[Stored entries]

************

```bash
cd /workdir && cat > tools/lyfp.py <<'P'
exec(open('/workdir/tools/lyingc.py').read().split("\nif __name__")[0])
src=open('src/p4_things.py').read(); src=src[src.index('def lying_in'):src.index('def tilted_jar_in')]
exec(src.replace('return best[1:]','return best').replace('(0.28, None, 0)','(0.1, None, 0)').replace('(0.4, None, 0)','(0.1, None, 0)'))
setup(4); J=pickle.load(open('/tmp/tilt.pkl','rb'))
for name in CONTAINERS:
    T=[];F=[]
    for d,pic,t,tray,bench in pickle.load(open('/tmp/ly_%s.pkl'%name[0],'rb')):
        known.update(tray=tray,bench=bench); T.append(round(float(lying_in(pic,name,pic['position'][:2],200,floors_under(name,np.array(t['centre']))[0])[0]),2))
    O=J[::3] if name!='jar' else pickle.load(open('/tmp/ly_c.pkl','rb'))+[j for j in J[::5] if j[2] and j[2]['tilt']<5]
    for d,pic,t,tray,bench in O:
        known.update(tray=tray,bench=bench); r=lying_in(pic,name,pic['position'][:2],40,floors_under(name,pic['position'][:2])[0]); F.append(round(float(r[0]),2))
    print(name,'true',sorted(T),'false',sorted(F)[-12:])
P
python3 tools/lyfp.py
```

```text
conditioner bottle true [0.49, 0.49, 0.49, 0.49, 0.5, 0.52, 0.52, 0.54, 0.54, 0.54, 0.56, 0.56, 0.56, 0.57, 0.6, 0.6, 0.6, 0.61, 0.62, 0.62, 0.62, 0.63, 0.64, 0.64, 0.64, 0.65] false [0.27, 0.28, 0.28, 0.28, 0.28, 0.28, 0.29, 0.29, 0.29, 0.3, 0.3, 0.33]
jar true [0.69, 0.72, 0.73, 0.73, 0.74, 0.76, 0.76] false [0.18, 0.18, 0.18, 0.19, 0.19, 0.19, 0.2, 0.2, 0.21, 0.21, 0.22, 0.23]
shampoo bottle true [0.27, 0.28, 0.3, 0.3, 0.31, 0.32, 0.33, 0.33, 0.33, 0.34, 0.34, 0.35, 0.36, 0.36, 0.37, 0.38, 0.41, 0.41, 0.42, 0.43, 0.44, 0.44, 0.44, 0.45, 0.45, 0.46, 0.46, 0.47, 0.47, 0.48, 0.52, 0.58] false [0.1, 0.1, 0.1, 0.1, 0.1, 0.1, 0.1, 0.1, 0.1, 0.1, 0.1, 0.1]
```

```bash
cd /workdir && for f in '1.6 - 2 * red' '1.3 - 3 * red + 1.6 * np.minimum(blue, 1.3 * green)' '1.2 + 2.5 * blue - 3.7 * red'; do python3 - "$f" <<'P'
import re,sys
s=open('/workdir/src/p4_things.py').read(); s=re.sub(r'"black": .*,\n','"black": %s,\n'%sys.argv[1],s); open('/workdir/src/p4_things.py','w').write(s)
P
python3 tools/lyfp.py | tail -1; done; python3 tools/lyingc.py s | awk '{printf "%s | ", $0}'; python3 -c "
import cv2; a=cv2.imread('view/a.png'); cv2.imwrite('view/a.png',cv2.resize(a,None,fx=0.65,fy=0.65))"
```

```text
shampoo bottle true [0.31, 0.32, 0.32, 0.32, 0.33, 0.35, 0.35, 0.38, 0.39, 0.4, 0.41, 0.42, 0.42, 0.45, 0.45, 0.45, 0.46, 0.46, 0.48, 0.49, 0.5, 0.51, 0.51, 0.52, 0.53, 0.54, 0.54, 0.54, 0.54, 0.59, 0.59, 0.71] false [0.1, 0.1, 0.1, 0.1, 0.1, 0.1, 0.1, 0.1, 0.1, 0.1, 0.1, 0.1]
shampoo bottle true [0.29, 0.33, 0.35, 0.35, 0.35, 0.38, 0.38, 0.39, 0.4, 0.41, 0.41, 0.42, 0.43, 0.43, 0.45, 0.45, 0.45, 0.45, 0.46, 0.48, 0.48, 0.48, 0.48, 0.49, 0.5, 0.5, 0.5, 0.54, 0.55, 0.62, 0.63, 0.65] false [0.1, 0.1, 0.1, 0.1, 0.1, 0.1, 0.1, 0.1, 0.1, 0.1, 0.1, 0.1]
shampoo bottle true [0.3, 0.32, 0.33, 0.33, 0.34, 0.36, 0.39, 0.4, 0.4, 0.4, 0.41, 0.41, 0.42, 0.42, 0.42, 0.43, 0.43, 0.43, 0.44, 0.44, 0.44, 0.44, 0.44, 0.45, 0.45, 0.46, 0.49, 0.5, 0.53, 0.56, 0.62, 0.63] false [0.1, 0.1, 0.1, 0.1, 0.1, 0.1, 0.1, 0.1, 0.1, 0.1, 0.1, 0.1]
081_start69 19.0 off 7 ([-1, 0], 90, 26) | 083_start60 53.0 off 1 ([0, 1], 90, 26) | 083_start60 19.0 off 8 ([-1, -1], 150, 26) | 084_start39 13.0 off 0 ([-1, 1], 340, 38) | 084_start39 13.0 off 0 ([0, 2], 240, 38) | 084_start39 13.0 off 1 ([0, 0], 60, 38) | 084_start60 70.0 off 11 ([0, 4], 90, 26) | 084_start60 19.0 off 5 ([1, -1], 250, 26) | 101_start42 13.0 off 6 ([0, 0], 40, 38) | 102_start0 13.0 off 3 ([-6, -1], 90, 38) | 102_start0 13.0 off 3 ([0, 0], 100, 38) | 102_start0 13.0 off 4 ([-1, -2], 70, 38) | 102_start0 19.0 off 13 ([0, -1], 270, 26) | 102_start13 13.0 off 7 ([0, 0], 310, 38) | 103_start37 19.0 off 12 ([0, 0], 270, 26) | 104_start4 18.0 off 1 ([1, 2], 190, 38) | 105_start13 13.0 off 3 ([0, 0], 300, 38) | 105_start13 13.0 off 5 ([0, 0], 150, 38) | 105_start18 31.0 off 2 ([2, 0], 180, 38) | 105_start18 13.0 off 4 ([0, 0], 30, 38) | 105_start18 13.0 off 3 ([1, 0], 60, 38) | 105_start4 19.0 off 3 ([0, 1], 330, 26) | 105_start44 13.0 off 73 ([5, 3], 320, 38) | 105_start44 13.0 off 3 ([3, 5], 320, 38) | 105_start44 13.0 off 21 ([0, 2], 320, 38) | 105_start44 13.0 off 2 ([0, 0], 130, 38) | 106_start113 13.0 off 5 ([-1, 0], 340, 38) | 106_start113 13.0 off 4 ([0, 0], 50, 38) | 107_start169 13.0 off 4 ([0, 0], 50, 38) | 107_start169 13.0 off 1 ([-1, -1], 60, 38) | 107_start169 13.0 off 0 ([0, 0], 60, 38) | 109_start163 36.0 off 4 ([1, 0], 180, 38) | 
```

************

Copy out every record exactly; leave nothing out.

```bash
cd /workdir && cat > tools/lyfp.py <<'P'
exec(open('/workdir/tools/lyingc.py').read().split("\nif __name__")[0])
src=open('src/p4_things.py').read(); src=src[src.index('def lying_in'):src.index('def tilted_jar_in')]
exec(src.replace('return best[1:]','return best').replace('(0.28, None, 0)','(0.1, None, 0)').replace('(0.4, None, 0)','(0.1, None, 0)'))
setup(4); J=pickle.load(open('/tmp/tilt.pkl','rb'))
for name in CONTAINERS:
    T=[];F=[]
    for d,pic,t,tray,bench in pickle.load(open('/tmp/ly_%s.pkl'%name[0],'rb')):
        known.update(tray=tray,bench=bench); T.append(round(float(lying_in(pic,name,pic['position'][:2],200,floors_under(name,np.array(t['centre']))[0])[0]),2))
    O=J[::3] if name!='jar' else pickle.load(open('/tmp/ly_c.pkl','rb'))+[j for j in J[::5] if j[2] and j[2]['tilt']<5]
    for d,pic,t,tray,bench in O:
        known.update(tray=tray,bench=bench); r=lying_in(pic,name,pic['position'][:2],40,floors_under(name,pic['position'][:2])[0]); F.append(round(float(r[0]),2))
    print(name,'true',sorted(T),'false',sorted(F)[-12:])
P
python3 tools/lyfp.py
```

```text
conditioner bottle true [0.49, 0.49, 0.49, 0.49, 0.5, 0.52, 0.52, 0.54, 0.54, 0.54, 0.56, 0.56, 0.56, 0.57, 0.6, 0.6, 0.6, 0.61, 0.62, 0.62, 0.62, 0.63, 0.64, 0.64, 0.64, 0.65] false [0.27, 0.28, 0.28, 0.28, 0.28, 0.28, 0.29, 0.29, 0.29, 0.3, 0.3, 0.33]
jar true [0.69, 0.72, 0.73, 0.73, 0.74, 0.76, 0.76] false [0.18, 0.18, 0.18, 0.19, 0.19, 0.19, 0.2, 0.2, 0.21, 0.21, 0.22, 0.23]
shampoo bottle true [0.27, 0.28, 0.3, 0.3, 0.31, 0.32, 0.33, 0.33, 0.33, 0.34, 0.34, 0.35, 0.36, 0.36, 0.37, 0.38, 0.41, 0.41, 0.42, 0.43, 0.44, 0.44, 0.44, 0.45, 0.45, 0.46, 0.46, 0.47, 0.47, 0.48, 0.52, 0.58] false [0.1, 0.1, 0.1, 0.1, 0.1, 0.1, 0.1, 0.1, 0.1, 0.1, 0.1, 0.1]
```

```bash
cd /workdir && for f in '1.6 - 2 * red' '1.3 - 3 * red + 1.6 * np.minimum(blue, 1.3 * green)' '1.2 + 2.5 * blue - 3.7 * red'; do python3 - "$f" <<'P'
import re,sys
s=open('/workdir/src/p4_things.py').read(); s=re.sub(r'"black": .*,\n','"black": %s,\n'%sys.argv[1],s); open('/workdir/src/p4_things.py','w').write(s)
P
python3 tools/lyfp.py | tail -1; done; python3 tools/lyingc.py s | awk '{printf "%s | ", $0}'; python3 -c "
import cv2; a=cv2.imread('view/a.png'); cv2.imwrite('view/a.png',cv2.resize(a,None,fx=0.65,fy=0.65))"
```

```text
shampoo bottle true [0.31, 0.32, 0.32, 0.32, 0.33, 0.35, 0.35, 0.38, 0.39, 0.4, 0.41, 0.42, 0.42, 0.45, 0.45, 0.45, 0.46, 0.46, 0.48, 0.49, 0.5, 0.51, 0.51, 0.52, 0.53, 0.54, 0.54, 0.54, 0.54, 0.59, 0.59, 0.71] false [0.1, 0.1, 0.1, 0.1, 0.1, 0.1, 0.1, 0.1, 0.1, 0.1, 0.1, 0.1]
shampoo bottle true [0.29, 0.33, 0.35, 0.35, 0.35, 0.38, 0.38, 0.39, 0.4, 0.41, 0.41, 0.42, 0.43, 0.43, 0.45, 0.45, 0.45, 0.45, 0.46, 0.48, 0.48, 0.48, 0.48, 0.49, 0.5, 0.5, 0.5, 0.54, 0.55, 0.62, 0.63, 0.65] false [0.1, 0.1, 0.1, 0.1, 0.1, 0.1, 0.1, 0.1, 0.1, 0.1, 0.1, 0.1]
shampoo bottle true [0.3, 0.32, 0.33, 0.33, 0.34, 0.36, 0.39, 0.4, 0.4, 0.4, 0.41, 0.41, 0.42, 0.42, 0.42, 0.43, 0.43, 0.43, 0.44, 0.44, 0.44, 0.44, 0.44, 0.45, 0.45, 0.46, 0.49, 0.5, 0.53, 0.56, 0.62, 0.63] false [0.1, 0.1, 0.1, 0.1, 0.1, 0.1, 0.1, 0.1, 0.1, 0.1, 0.1, 0.1]
081_start69 19.0 off 7 ([-1, 0], 90, 26) | 083_start60 53.0 off 1 ([0, 1], 90, 26) | 083_start60 19.0 off 8 ([-1, -1], 150, 26) | 084_start39 13.0 off 0 ([-1, 1], 340, 38) | 084_start39 13.0 off 0 ([0, 2], 240, 38) | 084_start39 13.0 off 1 ([0, 0], 60, 38) | 084_start60 70.0 off 11 ([0, 4], 90, 26) | 084_start60 19.0 off 5 ([1, -1], 250, 26) | 101_start42 13.0 off 6 ([0, 0], 40, 38) | 102_start0 13.0 off 3 ([-6, -1], 90, 38) | 102_start0 13.0 off 3 ([0, 0], 100, 38) | 102_start0 13.0 off 4 ([-1, -2], 70, 38) | 102_start0 19.0 off 13 ([0, -1], 270, 26) | 102_start13 13.0 off 7 ([0, 0], 310, 38) | 103_start37 19.0 off 12 ([0, 0], 270, 26) | 104_start4 18.0 off 1 ([1, 2], 190, 38) | 105_start13 13.0 off 3 ([0, 0], 300, 38) | 105_start13 13.0 off 5 ([0, 0], 150, 38) | 105_start18 31.0 off 2 ([2, 0], 180, 38) | 105_start18 13.0 off 4 ([0, 0], 30, 38) | 105_start18 13.0 off 3 ([1, 0], 60, 38) | 105_start4 19.0 off 3 ([0, 1], 330, 26) | 105_start44 13.0 off 73 ([5, 3], 320, 38) | 105_start44 13.0 off 3 ([3, 5], 320, 38) | 105_start44 13.0 off 21 ([0, 2], 320, 38) | 105_start44 13.0 off 2 ([0, 0], 130, 38) | 106_start113 13.0 off 5 ([-1, 0], 340, 38) | 106_start113 13.0 off 4 ([0, 0], 50, 38) | 107_start169 13.0 off 4 ([0, 0], 50, 38) | 107_start169 13.0 off 1 ([-1, -1], 60, 38) | 107_start169 13.0 off 0 ([0, 0], 60, 38) | 109_start163 36.0 off 4 ([1, 0], 180, 38) | 
```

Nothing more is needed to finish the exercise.